FDA 510(k) Search - By Innolitics (SaMD and AI Experts)

The BinaxNOW® Influenza A & B Test is an in vitro immunochromatographic assay for the qualitative detection of influenza A and B nucleoprotein antigens in nasopharyngeal (NP) swab, nasal swab, and nasal wash/aspirate specimens. It is intended to aid in the rapid differential diagnosis of influenza A and B viral infections. Negative test results should be confirmed by cell culture.

Device Description

The BinaxNOW* Influenza A & B Test is an immunochromatographic membrane assay that uses highly sensitive monoclonal antibodies to detect influenza type A & B nucleoprotein antigens in nasopharyngeal (NP) swab, nasal swab, and nasal wash/aspirate specimens. These antibodies and a control antibody are immobilized onto a membrane support as three distinct lines and combined with other reagents/pads to construct a test strip. This test strip is mounted inside a cardboard, book-shaped hinged test device. Swab specimens require a sample preparation step, in which the sample is eluted off the swab into elution solution or transport media. Nasal wash/aspirate samples require no preparation. Sample is added to the top of the test strip and the test device is closed. Test results are interpreted at 15 minutes based on the presence or absence of pink-to-purple colored Sample Lines. The blue Control Line turns pink in a valid assay.

AI/ML Overview

Here's an analysis of the BinaxNOW® Influenza A & B Test, detailing its acceptance criteria and the supporting studies:

Acceptance Criteria and Device Performance for BinaxNOW® Influenza A & B Test

The provided document describes a 510(k) submission to expand the claims of the BinaxNOW® Influenza A & B Test. While explicit "acceptance criteria" in a numerical target format are not directly stated, the document presents detailed performance data from clinical and analytical studies. The implied acceptance criteria are that the device demonstrates adequate sensitivity and specificity for the detection of influenza A and B antigens in various sample types, comparable to the reference standard (cell culture/DFA). The analytical studies further establish the device's limit of detection, reactivity to various strains, and cross-reactivity.

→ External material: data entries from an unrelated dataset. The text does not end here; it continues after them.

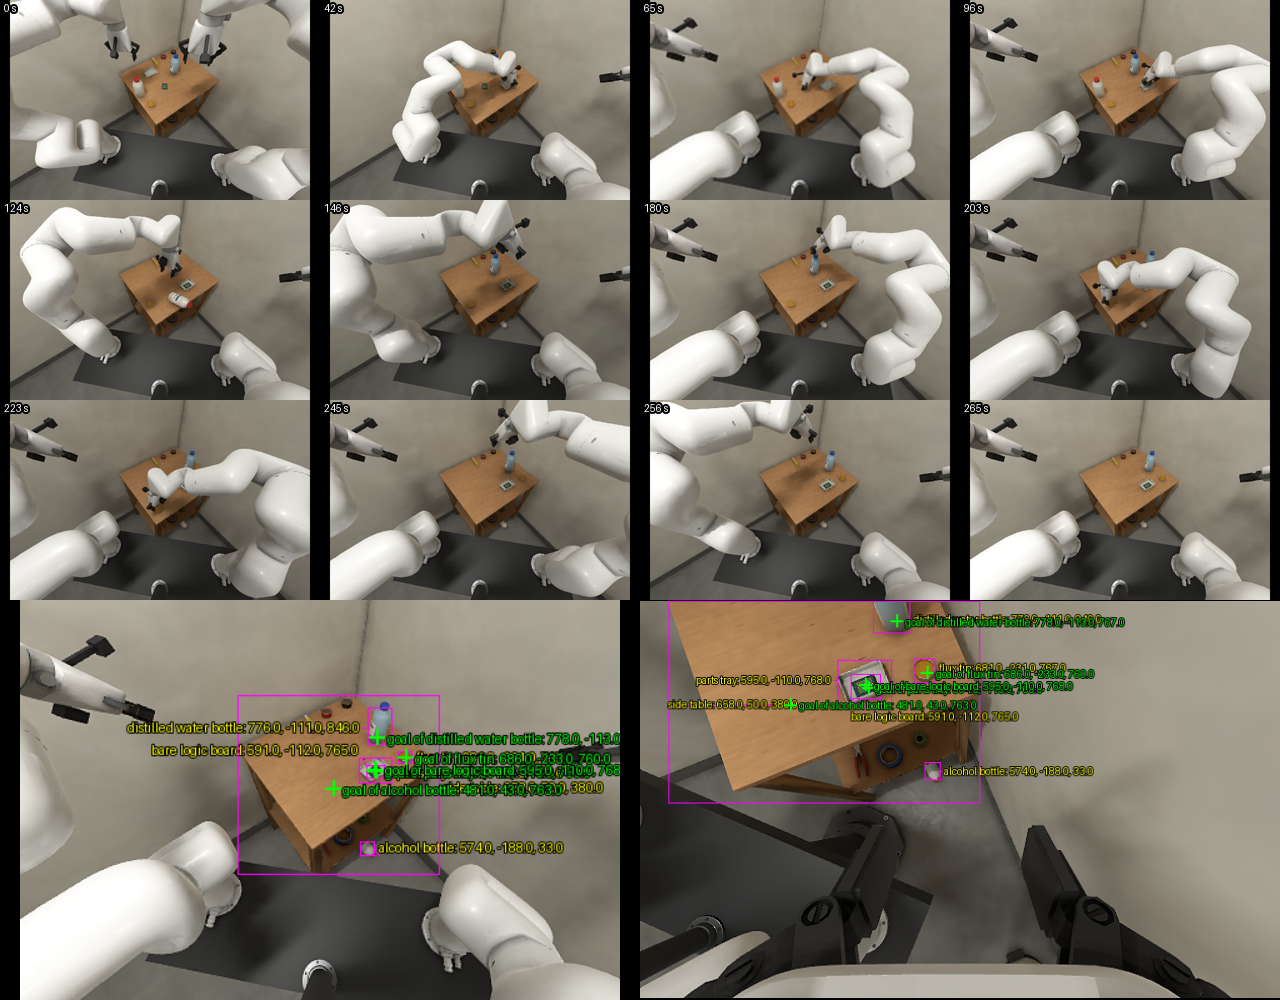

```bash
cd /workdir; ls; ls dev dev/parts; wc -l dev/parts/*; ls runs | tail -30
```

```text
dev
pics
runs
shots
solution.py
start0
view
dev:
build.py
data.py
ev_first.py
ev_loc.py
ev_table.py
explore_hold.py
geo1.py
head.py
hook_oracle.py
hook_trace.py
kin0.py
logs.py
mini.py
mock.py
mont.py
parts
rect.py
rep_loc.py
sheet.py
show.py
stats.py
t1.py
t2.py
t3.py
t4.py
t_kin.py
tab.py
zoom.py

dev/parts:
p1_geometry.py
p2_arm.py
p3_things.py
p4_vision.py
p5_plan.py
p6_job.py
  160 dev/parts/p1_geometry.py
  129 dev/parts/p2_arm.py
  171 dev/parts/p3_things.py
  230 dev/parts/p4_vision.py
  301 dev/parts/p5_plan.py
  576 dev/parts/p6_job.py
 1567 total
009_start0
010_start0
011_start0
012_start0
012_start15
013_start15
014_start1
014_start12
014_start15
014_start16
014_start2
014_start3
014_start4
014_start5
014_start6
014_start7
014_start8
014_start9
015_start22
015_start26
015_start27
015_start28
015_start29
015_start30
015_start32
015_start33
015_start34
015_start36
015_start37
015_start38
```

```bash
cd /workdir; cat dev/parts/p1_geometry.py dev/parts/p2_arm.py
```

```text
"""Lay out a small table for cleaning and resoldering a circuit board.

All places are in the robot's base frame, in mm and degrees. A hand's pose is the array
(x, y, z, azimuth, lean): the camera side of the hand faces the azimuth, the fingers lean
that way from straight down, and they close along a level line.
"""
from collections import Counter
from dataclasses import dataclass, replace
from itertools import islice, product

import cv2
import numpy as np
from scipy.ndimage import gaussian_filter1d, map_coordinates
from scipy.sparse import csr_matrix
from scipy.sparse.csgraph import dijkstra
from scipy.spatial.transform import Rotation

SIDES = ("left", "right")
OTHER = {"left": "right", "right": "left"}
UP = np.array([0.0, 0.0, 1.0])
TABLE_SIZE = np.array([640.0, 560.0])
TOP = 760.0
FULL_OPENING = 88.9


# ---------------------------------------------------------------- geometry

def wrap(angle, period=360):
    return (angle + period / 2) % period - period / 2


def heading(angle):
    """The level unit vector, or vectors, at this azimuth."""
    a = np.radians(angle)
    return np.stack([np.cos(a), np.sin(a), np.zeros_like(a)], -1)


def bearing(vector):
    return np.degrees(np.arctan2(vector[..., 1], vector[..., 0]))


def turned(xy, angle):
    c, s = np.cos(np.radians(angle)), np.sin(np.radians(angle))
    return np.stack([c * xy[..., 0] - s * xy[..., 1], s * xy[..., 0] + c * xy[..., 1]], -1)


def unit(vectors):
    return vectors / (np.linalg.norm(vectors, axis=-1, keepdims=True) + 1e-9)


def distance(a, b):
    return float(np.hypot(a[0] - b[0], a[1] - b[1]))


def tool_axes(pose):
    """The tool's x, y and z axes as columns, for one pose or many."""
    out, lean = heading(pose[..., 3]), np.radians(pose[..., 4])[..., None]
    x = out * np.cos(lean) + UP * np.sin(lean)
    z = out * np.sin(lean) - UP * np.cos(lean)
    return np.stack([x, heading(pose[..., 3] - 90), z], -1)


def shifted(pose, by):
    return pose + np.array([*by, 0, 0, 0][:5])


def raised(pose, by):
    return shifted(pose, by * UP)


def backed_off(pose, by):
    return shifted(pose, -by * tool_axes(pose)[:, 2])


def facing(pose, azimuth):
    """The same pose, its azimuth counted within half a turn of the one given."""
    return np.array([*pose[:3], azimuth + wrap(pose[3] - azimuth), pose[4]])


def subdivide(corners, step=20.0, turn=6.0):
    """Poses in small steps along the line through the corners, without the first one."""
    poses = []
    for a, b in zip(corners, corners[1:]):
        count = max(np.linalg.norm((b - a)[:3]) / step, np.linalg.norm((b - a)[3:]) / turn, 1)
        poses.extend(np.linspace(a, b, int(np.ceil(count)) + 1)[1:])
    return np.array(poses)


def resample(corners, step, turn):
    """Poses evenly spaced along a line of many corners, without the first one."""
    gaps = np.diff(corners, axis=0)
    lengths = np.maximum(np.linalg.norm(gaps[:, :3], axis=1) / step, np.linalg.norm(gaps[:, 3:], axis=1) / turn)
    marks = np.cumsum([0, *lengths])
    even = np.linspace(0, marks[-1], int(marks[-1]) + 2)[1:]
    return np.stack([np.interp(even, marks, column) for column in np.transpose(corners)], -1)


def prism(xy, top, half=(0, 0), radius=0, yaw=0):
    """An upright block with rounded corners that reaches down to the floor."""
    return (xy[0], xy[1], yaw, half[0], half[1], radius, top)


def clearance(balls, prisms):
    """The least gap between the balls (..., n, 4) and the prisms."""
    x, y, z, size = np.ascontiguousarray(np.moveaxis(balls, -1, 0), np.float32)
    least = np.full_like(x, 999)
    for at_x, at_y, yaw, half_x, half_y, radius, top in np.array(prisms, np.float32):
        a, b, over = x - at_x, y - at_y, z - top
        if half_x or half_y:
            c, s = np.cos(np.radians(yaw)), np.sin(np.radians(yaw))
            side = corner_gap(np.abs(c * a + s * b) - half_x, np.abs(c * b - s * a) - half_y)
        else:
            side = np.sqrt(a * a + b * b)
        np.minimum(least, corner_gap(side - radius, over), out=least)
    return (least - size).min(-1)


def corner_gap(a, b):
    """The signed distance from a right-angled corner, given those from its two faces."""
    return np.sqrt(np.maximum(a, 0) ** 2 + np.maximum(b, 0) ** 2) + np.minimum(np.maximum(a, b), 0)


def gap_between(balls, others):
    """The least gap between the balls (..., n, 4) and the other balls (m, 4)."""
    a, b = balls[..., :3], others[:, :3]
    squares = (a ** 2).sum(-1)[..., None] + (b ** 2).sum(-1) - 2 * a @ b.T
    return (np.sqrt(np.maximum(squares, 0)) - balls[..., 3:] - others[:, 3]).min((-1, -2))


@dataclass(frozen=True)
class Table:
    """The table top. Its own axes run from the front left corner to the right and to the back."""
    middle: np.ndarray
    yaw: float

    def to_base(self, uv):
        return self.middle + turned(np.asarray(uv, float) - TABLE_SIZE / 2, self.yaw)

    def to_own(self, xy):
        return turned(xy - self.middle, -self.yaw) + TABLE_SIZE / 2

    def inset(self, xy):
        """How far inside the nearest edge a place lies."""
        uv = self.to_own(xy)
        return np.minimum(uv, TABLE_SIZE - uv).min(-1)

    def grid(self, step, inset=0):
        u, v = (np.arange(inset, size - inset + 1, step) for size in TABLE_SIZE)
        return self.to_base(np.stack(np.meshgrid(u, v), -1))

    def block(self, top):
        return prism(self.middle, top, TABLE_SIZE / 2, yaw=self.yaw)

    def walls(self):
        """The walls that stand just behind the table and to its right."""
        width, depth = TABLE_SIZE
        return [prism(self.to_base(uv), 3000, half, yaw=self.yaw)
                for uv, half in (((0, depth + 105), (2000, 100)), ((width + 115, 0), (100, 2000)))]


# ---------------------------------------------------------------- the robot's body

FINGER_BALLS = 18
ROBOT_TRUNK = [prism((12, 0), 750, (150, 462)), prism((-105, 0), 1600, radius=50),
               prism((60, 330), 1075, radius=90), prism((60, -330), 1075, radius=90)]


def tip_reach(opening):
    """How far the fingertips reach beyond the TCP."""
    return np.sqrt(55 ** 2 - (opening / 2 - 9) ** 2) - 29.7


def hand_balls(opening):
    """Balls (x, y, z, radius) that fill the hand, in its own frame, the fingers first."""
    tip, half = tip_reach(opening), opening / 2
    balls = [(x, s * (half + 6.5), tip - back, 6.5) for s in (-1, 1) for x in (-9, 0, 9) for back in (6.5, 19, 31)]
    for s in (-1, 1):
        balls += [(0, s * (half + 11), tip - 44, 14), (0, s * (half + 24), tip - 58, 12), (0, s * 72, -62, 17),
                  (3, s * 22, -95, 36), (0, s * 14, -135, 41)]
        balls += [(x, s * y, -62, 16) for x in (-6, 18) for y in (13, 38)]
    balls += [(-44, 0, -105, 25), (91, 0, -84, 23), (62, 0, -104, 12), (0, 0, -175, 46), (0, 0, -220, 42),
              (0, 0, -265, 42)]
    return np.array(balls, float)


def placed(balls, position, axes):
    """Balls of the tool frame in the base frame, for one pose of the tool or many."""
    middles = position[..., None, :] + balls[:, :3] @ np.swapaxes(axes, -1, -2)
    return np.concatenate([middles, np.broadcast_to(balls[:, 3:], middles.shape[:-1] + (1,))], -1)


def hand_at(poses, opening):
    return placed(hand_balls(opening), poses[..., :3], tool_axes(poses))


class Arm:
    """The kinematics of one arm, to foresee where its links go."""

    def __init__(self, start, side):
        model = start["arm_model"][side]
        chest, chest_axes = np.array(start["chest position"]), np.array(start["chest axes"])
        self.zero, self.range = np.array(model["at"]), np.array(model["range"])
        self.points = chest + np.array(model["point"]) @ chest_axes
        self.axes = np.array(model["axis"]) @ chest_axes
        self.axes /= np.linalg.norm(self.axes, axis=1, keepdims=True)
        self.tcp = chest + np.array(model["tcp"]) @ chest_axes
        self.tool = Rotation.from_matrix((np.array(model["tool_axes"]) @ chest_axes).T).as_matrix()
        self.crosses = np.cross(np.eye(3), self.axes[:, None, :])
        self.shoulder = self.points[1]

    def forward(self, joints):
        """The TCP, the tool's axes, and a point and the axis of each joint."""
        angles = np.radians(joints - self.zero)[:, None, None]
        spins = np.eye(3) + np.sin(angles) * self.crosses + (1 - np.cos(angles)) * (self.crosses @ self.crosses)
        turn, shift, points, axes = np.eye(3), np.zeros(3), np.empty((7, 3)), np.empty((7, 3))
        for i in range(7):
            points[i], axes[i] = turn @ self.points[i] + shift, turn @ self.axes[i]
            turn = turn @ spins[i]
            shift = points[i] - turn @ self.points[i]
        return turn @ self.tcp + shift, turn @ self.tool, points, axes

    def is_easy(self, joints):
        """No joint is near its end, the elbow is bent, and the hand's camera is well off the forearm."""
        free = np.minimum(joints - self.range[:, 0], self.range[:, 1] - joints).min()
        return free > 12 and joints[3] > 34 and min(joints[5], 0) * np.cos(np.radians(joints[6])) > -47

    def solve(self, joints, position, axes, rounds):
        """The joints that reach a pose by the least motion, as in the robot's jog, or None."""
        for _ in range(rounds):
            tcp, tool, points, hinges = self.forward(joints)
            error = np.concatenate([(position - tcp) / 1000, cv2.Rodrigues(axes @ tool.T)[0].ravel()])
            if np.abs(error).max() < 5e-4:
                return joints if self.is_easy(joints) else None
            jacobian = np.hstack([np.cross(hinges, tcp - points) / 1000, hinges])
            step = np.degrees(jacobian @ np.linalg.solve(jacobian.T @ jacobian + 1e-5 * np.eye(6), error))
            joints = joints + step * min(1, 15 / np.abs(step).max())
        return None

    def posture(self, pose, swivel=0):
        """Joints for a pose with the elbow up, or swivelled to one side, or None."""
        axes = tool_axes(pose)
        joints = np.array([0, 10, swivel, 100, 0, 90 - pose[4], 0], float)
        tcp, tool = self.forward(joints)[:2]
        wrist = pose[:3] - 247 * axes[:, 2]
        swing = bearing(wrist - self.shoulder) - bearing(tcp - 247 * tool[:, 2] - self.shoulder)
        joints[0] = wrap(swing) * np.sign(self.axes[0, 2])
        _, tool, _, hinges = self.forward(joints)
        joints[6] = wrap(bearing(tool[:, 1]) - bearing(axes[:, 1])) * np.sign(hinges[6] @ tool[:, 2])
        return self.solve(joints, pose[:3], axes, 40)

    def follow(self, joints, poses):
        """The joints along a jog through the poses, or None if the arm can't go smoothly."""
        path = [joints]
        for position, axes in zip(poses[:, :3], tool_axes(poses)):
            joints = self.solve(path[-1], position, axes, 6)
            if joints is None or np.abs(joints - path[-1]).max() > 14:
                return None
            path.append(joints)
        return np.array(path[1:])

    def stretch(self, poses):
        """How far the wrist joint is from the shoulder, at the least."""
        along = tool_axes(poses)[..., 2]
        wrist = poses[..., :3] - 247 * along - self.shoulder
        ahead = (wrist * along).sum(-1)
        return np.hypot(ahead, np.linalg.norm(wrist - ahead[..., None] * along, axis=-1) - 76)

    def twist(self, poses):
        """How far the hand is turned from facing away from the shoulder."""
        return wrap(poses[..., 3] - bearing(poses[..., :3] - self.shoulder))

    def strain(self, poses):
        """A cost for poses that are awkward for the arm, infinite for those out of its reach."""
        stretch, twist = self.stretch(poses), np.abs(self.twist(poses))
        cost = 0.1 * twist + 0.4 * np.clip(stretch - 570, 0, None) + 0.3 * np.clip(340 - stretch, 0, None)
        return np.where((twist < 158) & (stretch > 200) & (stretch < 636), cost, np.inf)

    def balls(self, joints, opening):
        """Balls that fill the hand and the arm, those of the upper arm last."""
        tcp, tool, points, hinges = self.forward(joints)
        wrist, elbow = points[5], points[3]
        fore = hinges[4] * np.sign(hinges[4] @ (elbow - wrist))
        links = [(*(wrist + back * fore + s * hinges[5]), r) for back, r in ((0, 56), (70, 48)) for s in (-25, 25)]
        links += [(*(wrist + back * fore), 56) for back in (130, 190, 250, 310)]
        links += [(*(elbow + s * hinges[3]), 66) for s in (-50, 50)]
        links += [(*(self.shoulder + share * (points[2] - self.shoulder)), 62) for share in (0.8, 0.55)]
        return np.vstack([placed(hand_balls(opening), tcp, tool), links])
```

1. Table of Acceptance Criteria (Implied) and Reported Device Performance

Given the nature of the submission (expansion of claims for an existing device), the "acceptance criteria" are implicitly set by regulatory expectations for diagnostics and comparison to the predicate device and reference methods. The reported performance is directly from the clinical studies presented.

Clinical Performance vs. Cell Culture/DFA (Prospective Study)

Sample Type	Analyte	Implied Acceptance Criterion (e.g., ≥X%)	Reported % Sensitivity (95% CI)	Reported % Specificity (95% CI)
NP Swab	Flu A	Good Sensitivity/Specificity	77% (65-86%)	99% (97-100%)
Nasal Swab	Flu A	Good Sensitivity/Specificity	83% (74-90%)	96% (93-98%)
Overall (Flu A)	Flu A	Good Sensitivity/Specificity	81% (74-86%)	97% (96-98%)
NP Swab	Flu B	Good Sensitivity/Specificity	50% (9-91%)	100% (99-100%)
Nasal Swab	Flu B	Good Sensitivity/Specificity	69% (39-90%)	100% (98-100%)
Overall (Flu B)	Flu B	Good Sensitivity/Specificity	65% (39-85%)	100% (99-100%)

Clinical Performance vs. Cell Culture/DFA (Retrospective Study)

Sample Type	Analyte	Implied Acceptance Criterion (e.g., ≥X%)	Reported % Sensitivity (95% CI)	Reported % Specificity (95% CI)
NP Swab	Flu A	Good Sensitivity/Specificity	70% (50-86%)	90% (81-95%)
Wash/Aspirate	Flu A	Good Sensitivity/Specificity	89% (78-96%)	95% (89-98%)
Overall (Flu A)	Flu A	Good Sensitivity/Specificity	83% (73-90%)	93% (88-96%)
NP Swab	Flu B	Good Sensitivity/Specificity	N/A (0/0)	98% (93-100%)
Wash/Aspirate	Flu B	Good Sensitivity/Specificity	53% (27-78%)	94% (89-97%)
Overall (Flu B)	Flu B	Good Sensitivity/Specificity	53% (27-78%)	96% (92-98%)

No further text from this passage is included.